Какой сегодня чудесный вечер — осенний. Ясно, тихо, — осенне. В саду и на лугу желтые цветы, как по весне, одуванчики — второцветы. Днем прилетают с озера стрекозы в сад — «женятся»! В лесу тишина, птицы молчат, перепели все песни, и одна только не поет, а стонет —
«Как хорошо в Божьем мире!»
«Как хорошо в Божьем мире!»
Но я не могу долго жить в деревне. Этот черед жизни: едят, растут, женятся — зелено, грязно, тихо — лесавки, лесовое, лесное. Нет, не могу я по «естественным законам» и в постоянном страхе перед погодой.
Пора домой — на камни и голод!
И тянутся нетерпеливые дни: скучно — домой!
Я вспоминаю В. Ф. Нувеля: один-единственный раз за всю свою жизнь выбрался он из Петербурга не в Мартышкино, где жил Сомов, а в настоящую деревню, как это вот Кислово, и на лоне природы в ухо залезла к нему уховертка. И уж мне мерещатся везде эти нувелевские уховертки.

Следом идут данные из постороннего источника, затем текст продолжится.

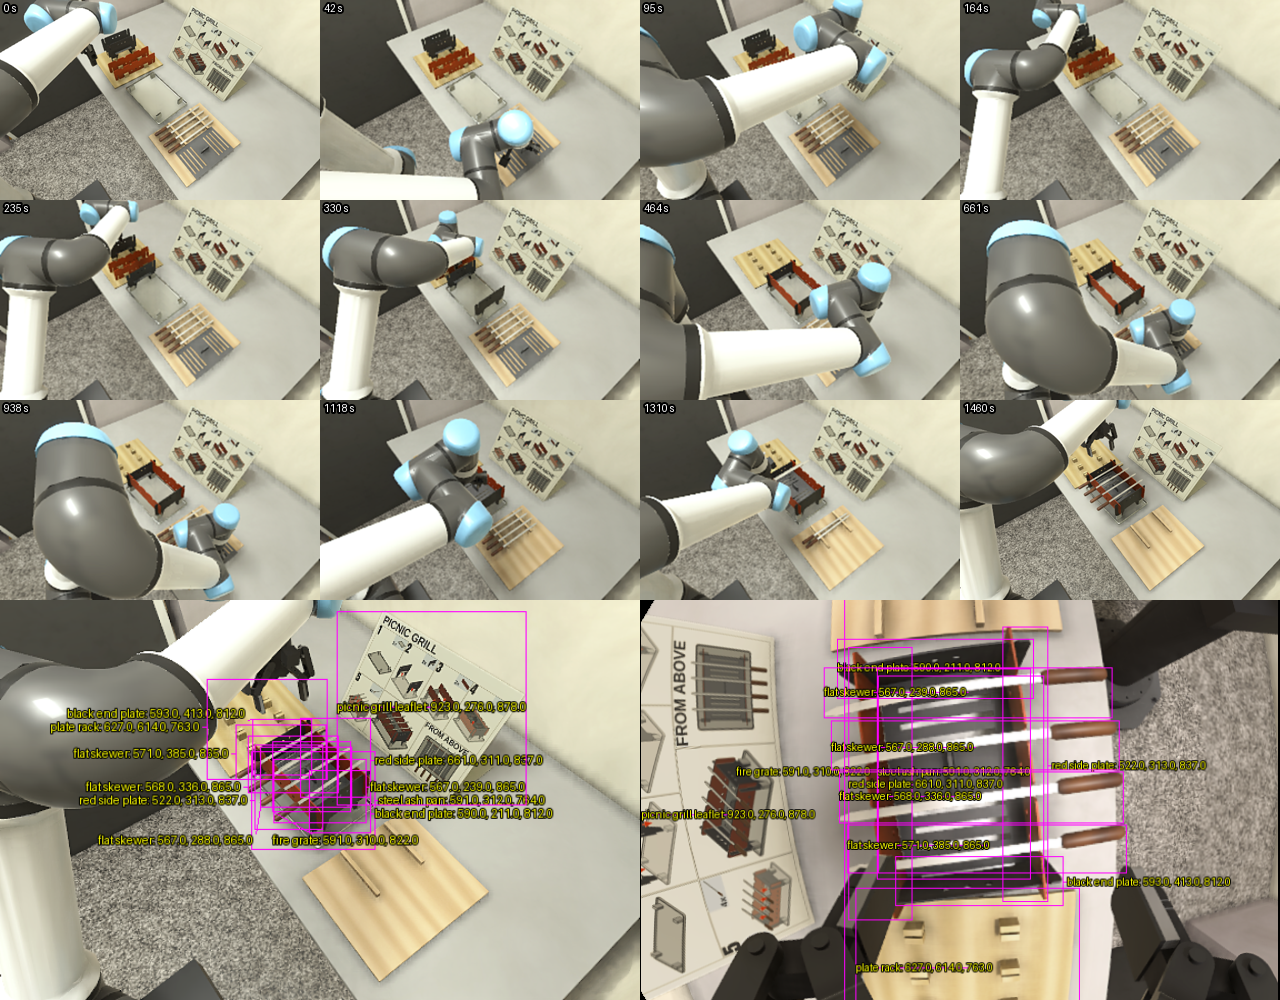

Вот и голода нет, одолела забота.
Лесавки, лесовое, лесное — — прощайте!
Сегодня вернулись домой в Петербург. Когда входили во двор, навстречу старик Успенский, и не здороваясь, голодный:
— Хлеб привезли? — спросил он и с завистью и с отчаянием.
За эти недели закрыты все «буржуазные» газеты и журналы! А идет зима — —
ЧЕТВЕРТЫЙ КРУГ
«Вошли мы в щель четвертую — — »
День кончился — сутолка и бестолковщина!
день — наполненный голодными порываниями и самыми хитрыми изобретениями добыть какую-нибудь снедь; день — кружащийся между службой, стоянием в очередях, ожиданием и жалким обедом.
А когда-то я не думал о насыщении. Странно подумать, что это было когда-то. И странно думать, что я еще жив.
Вся боль моя канула — и вот, как пар, поднялась к ушам моим и глазам: и все, что я вижу, и все, что я слышу, проникнуто болью. Улица, встречные — люди, звери, машины — больно бьют меня по сердцу. И я не могу отвести глаз — они же не видят меня.
Ночь — петербургская. Ни огонька. Весь наш каменный мешок успокоился.
А за стеной шуршит, кашляет — это сосед мой бессонник.
Только вдвоем мы не спим: он — потому что душа у него ночная, душа его дышит ночью; я — моей работы никогда не окончить и рука коченеет, а я сижу, и погаснет тоненькая свеча (этот единственный свет!), а я буду так же сидеть.
Тут и мои книги — мало их у меня осталось! — Гоголь, Достоевский...
Гоголь: «поэты берутся не откуда же нибудь из-за моря, но исходят из своего народа. Это — огни, из него же излетевшие, передовые вестники сил его».
— Николай Васильевич! — какие огни? Или не слышите? Один пепел остался: пепел, зола, годная только, чтобы вынести ее на совке да посыпать тротуары. А потом растопчет чья-нибудь американская калоша.
Сосед умолк. А под утро, знаю, опять начнется — этот кашель его сверлящий.
Все замолкло — мертвый каменный мешок! — великое молчание свободы.
Как часто теперь я больше не чувствую свое тело: я как бы отделяюсь — великое молчание свободы! — и нет никаких желаний.